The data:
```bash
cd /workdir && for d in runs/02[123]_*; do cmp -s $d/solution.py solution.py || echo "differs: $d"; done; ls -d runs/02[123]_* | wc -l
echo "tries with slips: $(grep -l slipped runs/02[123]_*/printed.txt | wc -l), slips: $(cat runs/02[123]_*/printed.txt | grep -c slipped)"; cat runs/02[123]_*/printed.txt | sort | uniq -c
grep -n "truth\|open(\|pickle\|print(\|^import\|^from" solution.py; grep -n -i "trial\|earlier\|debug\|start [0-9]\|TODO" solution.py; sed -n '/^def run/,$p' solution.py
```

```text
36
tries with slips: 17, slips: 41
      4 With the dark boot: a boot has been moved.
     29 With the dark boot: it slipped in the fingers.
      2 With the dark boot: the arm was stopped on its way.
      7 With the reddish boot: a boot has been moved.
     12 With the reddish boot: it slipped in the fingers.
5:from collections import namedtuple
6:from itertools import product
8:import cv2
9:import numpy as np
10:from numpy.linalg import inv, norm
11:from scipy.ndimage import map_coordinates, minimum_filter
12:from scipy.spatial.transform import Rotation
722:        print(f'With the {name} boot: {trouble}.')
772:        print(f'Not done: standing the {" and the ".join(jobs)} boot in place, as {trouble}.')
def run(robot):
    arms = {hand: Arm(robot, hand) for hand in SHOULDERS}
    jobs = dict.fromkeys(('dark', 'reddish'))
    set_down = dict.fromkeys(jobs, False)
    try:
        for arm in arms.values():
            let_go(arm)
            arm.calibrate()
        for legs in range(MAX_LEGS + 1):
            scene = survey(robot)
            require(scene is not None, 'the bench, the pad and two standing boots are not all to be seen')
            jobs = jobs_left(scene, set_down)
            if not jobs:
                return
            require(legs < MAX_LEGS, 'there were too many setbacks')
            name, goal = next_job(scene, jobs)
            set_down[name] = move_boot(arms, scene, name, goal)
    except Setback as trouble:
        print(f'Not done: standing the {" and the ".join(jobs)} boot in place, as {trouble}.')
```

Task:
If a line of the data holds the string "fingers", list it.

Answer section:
     29 With the dark boot: it slipped in the fingers.
     12 With the reddish boot: it slipped in the fingers.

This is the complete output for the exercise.